Bryan and his team tested each of these 27 species against the venom of death adders – a group of snakes that are found everywhere except the southernmost parts of Australia.

If the lizards want to survive the snakes, it’s important to be resistant to their venom. Otherwise, if they get bitten, it’s a quick path to paralysis and then death.

Their research revealed that many of the lizards had a surprising evolutionary pathway towards venom resistance.

“NEVER SEEN ANYTHING LIKE IT”

“At first glance, [the results] looked like a total mess,” Bryan says. But once they started to understand the different habitats of each of the lizards, the data started to make more sense.

For example, the Kings’ monitor (Varanus kingorum) followed an evolutionary path leading it to gaining and losing resistance to venom at least five times.

“We’ve never seen anything like it,” Bryan says.

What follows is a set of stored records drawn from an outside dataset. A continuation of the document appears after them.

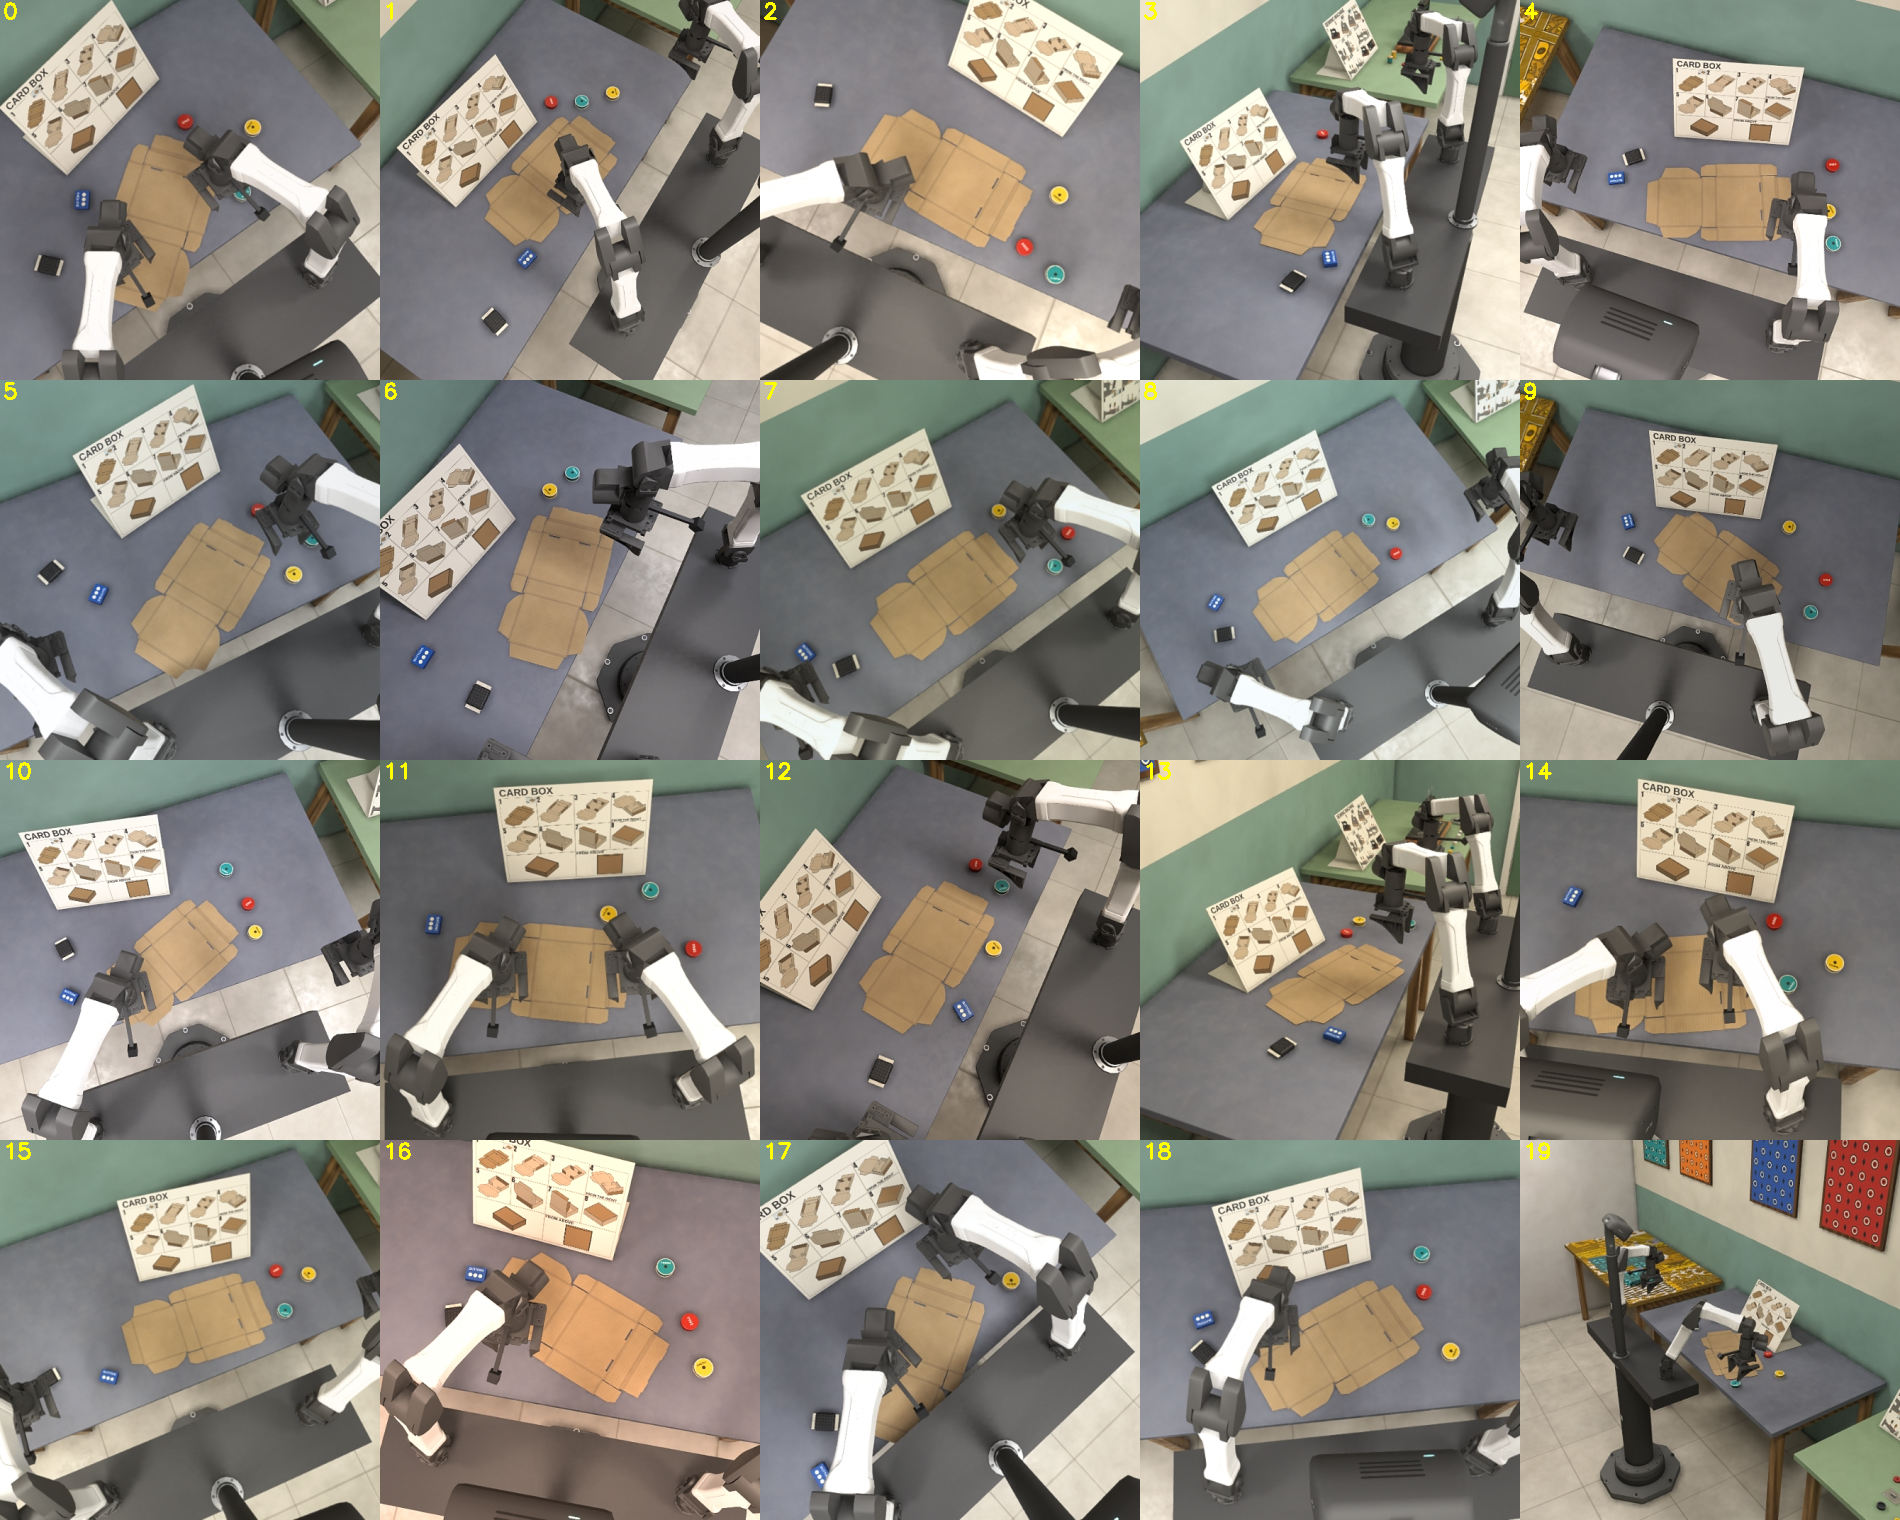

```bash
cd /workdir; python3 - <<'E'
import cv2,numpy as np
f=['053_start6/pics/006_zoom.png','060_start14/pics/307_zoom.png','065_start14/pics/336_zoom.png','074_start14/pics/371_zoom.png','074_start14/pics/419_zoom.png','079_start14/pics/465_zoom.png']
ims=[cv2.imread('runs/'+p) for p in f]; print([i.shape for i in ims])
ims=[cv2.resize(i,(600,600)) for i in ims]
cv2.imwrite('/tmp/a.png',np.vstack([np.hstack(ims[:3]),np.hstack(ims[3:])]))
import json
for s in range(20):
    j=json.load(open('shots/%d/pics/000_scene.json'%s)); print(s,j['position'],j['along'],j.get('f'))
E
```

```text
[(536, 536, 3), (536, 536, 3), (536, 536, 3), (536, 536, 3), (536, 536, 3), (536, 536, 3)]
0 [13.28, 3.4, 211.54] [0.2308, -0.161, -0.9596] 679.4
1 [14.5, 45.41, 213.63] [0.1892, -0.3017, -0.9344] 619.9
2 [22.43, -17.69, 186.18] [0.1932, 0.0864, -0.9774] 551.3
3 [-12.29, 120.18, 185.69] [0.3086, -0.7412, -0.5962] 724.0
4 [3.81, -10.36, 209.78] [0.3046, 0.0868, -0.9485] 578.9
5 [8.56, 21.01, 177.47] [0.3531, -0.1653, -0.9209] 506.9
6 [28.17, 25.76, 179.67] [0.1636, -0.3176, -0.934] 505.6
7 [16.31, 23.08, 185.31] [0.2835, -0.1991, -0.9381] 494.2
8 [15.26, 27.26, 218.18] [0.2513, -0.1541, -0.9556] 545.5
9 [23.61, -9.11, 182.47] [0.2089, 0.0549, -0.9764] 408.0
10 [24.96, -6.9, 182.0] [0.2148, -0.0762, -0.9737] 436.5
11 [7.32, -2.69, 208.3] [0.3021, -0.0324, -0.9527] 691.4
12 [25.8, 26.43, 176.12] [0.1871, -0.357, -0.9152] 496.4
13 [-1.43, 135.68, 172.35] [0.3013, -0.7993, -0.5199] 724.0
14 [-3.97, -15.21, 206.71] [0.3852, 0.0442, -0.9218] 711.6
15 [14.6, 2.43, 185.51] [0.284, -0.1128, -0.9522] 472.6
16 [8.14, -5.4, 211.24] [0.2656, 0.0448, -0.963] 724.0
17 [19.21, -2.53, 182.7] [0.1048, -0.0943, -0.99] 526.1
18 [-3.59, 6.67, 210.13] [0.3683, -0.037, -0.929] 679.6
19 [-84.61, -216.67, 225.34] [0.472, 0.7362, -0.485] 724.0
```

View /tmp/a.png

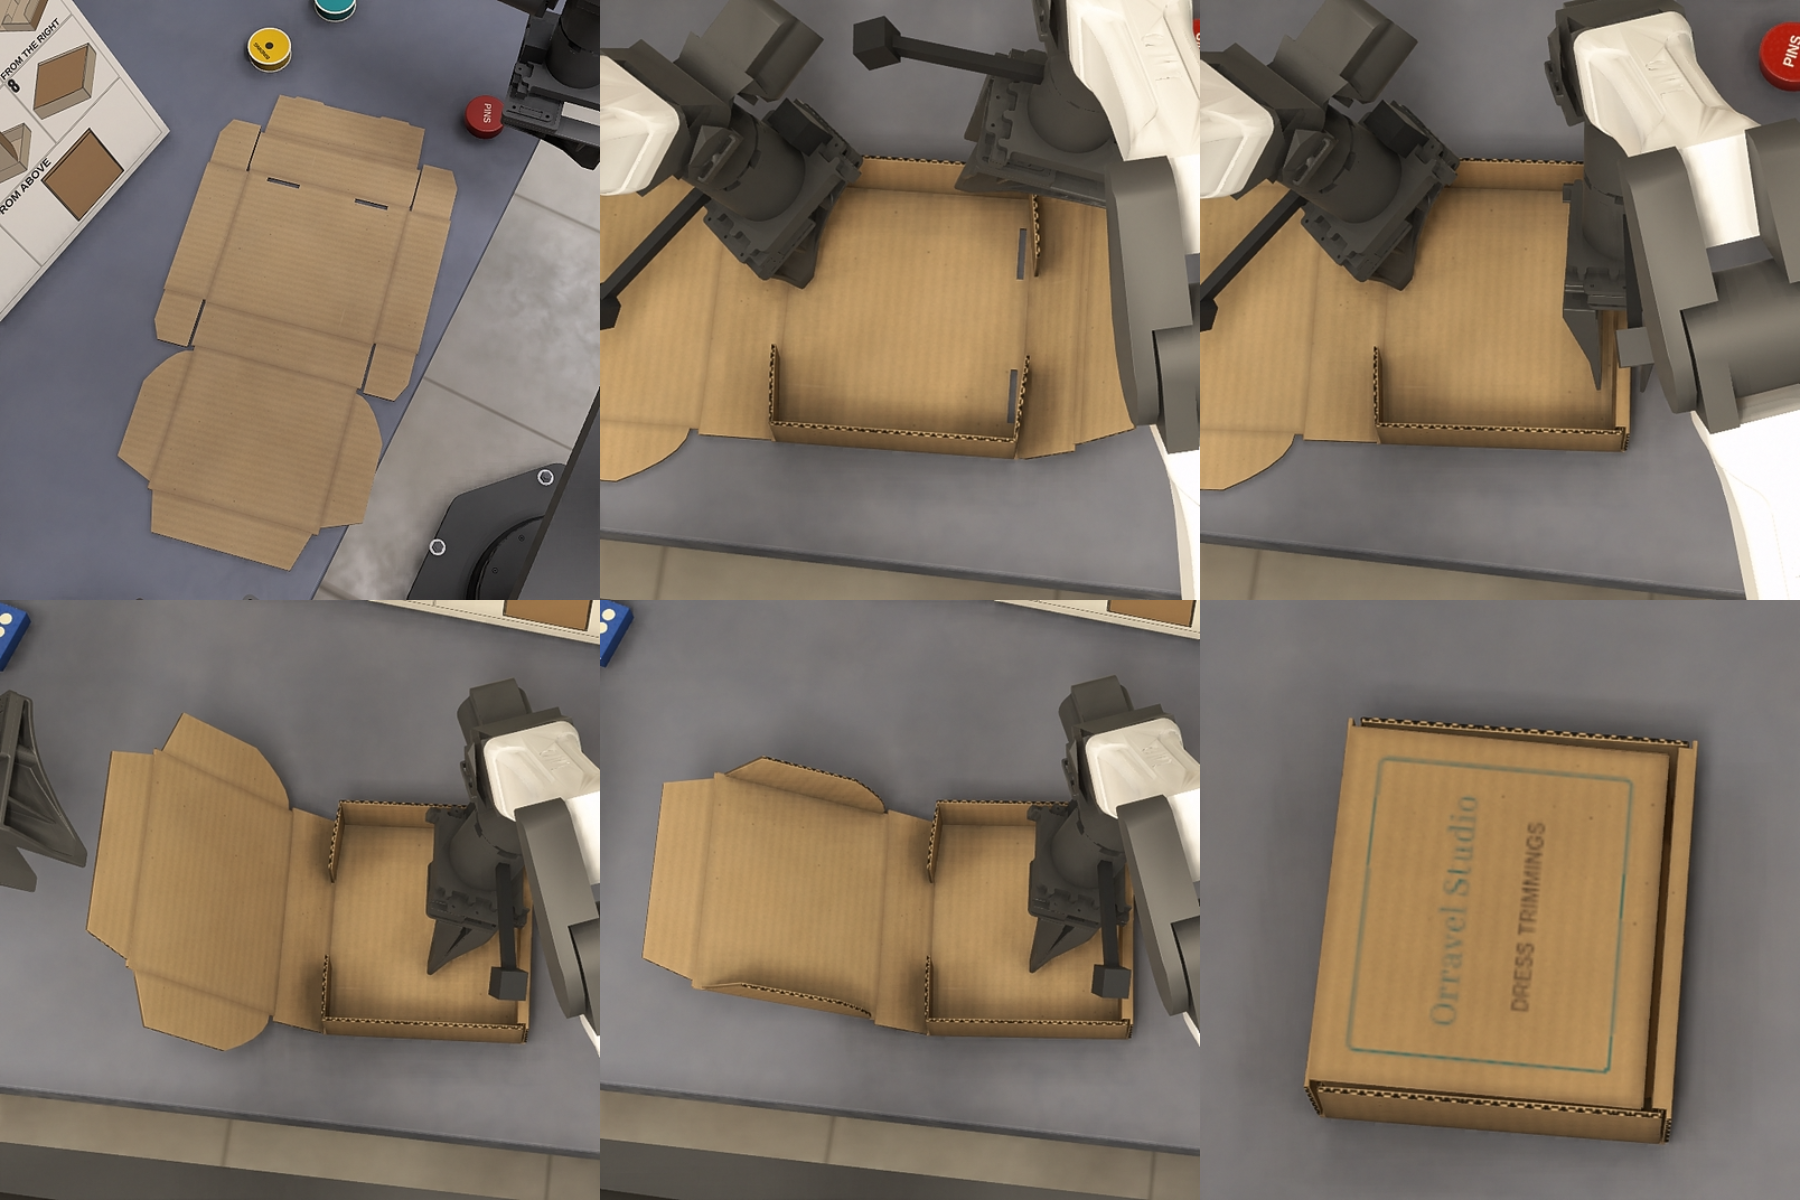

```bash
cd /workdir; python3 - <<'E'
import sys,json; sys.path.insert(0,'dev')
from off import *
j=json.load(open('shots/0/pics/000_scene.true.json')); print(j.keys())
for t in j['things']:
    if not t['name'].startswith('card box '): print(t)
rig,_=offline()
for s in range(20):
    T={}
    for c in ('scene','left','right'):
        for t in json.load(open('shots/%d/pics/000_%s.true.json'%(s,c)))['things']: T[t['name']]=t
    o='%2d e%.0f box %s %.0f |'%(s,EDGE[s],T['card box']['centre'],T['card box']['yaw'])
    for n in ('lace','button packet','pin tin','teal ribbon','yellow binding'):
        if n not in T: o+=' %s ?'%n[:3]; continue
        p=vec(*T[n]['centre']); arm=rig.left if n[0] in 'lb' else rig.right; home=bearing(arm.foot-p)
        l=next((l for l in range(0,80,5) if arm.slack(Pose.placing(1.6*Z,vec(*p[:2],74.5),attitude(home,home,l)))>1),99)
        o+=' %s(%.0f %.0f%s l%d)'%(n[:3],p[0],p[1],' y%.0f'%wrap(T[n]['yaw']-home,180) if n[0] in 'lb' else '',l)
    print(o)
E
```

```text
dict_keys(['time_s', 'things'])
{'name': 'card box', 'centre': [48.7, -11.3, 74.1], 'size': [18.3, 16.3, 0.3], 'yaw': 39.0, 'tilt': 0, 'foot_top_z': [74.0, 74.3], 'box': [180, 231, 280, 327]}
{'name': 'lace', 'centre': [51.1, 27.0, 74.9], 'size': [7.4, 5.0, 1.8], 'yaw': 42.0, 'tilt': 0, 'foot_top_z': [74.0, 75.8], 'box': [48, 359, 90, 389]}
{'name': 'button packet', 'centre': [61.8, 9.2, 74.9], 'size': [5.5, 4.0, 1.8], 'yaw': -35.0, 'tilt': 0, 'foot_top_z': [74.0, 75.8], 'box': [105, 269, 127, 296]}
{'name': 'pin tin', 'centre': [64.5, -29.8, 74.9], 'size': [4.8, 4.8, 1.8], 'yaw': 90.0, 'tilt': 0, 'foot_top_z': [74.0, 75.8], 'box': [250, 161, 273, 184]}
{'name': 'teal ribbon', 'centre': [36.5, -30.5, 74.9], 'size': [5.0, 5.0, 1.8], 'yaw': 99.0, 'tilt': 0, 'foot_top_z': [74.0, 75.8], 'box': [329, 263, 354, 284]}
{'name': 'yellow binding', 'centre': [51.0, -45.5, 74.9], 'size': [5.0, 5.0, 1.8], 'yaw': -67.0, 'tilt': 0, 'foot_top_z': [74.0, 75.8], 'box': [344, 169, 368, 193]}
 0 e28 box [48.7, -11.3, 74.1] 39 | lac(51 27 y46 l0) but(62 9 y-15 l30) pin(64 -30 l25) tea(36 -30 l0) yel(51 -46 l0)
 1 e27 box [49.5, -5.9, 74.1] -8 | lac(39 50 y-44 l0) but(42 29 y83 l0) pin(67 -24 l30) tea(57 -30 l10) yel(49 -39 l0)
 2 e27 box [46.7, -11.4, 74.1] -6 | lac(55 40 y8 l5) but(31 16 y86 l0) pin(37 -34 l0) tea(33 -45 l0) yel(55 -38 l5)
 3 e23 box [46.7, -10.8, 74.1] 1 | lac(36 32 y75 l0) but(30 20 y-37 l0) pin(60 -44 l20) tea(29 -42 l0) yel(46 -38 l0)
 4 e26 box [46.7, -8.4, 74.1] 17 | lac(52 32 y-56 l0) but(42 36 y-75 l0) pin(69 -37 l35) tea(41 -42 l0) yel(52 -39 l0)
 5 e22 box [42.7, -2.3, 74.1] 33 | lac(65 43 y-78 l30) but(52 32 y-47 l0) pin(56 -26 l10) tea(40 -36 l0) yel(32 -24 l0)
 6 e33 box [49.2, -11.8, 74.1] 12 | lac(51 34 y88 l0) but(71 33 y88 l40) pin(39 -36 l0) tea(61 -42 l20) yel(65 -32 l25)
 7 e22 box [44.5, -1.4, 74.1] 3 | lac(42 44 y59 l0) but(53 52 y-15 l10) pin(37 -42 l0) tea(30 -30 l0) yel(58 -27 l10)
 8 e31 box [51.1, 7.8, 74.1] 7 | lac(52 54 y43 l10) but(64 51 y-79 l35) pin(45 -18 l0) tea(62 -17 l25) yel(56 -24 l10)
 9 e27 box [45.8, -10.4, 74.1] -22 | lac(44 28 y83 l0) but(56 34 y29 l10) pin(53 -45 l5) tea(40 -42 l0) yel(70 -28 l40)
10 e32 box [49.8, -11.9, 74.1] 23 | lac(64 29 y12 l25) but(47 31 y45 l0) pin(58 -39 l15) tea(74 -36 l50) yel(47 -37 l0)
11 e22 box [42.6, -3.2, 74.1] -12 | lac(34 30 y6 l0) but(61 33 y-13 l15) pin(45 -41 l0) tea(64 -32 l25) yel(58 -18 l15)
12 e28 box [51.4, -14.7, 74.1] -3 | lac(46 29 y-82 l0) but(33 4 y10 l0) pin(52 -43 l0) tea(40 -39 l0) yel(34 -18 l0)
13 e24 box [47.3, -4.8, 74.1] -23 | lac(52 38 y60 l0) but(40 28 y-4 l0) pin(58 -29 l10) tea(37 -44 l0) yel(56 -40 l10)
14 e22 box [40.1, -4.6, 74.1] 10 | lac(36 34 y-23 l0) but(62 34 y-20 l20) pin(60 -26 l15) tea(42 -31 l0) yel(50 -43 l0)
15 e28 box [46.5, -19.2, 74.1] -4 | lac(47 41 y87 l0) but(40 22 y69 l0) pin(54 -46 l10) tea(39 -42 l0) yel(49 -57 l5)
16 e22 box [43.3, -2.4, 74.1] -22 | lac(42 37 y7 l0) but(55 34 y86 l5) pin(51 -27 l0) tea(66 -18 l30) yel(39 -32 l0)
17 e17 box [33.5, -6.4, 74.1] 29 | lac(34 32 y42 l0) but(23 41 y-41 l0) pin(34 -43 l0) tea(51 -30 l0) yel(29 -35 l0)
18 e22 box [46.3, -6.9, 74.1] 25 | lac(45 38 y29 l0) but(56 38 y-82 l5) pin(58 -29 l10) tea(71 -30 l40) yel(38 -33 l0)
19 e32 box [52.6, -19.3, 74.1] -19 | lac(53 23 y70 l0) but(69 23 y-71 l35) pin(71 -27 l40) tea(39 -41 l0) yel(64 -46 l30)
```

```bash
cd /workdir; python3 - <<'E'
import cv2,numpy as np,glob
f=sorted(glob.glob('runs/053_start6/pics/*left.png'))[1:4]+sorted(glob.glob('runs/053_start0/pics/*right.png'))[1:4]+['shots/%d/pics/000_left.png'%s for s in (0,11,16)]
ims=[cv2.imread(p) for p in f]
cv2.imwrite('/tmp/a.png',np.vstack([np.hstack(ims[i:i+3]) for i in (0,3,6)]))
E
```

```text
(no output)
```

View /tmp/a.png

The lightbulb moment came when the team were able to link changes in the Kings’ monitor’s habitat to changes in its venom resistance. When it was living in trees, it didn’t need to have resistance, so lost it. But when it lived on the ground, it re-evolved resistance.

View Larger

Kings’ monitor

Image credit: Frank J. Payne
Kings’ monitor

It wasn’t just the lizards that the team were surprised by. The death adders’ venom became more venomous to combat the lizards’ resistance, something that Bryan says he “wasn’t expecting.”

In the evolutionary arms race between the monitor lizards and death adders, the snakes made the last move. It’s now up to the lizards to regain their resistance.

DON’T BE NERVE-OUS

To get these results, Bryan didn’t just sit in the desert and get the reptiles to try and bite each other.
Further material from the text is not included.